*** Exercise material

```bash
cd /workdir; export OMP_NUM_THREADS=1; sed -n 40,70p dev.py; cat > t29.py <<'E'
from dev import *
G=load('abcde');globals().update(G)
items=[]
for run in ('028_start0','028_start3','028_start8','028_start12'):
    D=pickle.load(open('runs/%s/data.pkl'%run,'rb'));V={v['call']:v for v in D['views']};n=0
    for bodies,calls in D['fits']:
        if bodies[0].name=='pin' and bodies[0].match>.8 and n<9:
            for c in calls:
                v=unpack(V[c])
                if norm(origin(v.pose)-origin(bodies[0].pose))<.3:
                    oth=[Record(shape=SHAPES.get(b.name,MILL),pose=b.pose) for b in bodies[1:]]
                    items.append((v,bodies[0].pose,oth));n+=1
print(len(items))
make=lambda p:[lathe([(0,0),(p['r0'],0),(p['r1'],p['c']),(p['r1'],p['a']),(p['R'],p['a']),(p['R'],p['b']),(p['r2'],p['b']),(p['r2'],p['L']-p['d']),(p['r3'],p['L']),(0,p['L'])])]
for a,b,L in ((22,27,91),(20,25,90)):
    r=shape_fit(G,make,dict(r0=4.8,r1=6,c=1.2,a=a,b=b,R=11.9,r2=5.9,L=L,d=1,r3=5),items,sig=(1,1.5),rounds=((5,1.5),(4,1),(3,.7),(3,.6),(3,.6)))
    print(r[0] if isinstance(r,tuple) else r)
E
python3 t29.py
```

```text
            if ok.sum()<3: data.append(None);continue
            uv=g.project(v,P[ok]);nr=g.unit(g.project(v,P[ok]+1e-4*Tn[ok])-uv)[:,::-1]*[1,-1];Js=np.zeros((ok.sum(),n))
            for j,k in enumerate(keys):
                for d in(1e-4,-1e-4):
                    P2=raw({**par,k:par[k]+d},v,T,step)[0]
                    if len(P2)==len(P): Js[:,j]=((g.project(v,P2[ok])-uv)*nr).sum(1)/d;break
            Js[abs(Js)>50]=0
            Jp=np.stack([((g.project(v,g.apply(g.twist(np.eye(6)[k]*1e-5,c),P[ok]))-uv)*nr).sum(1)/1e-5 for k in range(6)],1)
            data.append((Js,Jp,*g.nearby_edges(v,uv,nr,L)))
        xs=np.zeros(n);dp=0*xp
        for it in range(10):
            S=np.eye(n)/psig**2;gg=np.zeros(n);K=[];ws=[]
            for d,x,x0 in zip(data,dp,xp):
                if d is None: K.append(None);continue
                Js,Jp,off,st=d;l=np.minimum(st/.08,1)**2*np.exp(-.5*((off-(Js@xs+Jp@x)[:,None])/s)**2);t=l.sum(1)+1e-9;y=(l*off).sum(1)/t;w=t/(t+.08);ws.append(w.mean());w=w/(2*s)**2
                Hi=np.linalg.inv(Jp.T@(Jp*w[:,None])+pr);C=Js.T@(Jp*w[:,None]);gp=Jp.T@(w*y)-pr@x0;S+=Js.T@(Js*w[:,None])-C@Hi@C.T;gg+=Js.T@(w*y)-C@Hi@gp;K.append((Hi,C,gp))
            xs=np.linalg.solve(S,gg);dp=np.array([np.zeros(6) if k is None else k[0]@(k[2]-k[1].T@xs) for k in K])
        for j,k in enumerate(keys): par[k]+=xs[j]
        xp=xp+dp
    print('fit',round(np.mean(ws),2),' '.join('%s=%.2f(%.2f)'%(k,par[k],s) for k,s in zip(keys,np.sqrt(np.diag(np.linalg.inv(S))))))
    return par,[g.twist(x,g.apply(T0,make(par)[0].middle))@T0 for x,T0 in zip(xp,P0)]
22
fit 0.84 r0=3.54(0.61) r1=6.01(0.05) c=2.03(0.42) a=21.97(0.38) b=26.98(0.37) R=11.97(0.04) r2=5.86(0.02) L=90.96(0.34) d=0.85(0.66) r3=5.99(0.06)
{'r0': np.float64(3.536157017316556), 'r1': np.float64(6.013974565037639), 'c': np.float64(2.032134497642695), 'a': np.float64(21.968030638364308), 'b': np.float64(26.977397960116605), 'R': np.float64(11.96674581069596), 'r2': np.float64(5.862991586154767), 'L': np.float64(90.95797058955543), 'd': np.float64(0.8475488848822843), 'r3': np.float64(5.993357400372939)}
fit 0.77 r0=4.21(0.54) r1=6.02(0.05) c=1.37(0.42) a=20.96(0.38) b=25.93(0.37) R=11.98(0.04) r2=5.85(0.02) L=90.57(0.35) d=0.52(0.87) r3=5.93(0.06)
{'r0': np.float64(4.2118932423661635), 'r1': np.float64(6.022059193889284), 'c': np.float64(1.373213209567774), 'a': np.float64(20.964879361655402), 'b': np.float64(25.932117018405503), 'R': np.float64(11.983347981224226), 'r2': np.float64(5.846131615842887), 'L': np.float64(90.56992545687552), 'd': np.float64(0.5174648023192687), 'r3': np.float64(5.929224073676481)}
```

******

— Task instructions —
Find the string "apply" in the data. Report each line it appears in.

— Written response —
            Jp=np.stack([((g.project(v,g.apply(g.twist(np.eye(6)[k]*1e-5,c),P[ok]))-uv)*nr).sum(1)/1e-5 for k in range(6)],1)
    return par,[g.twist(x,g.apply(T0,make(par)[0].middle))@T0 for x,T0 in zip(xp,P0)]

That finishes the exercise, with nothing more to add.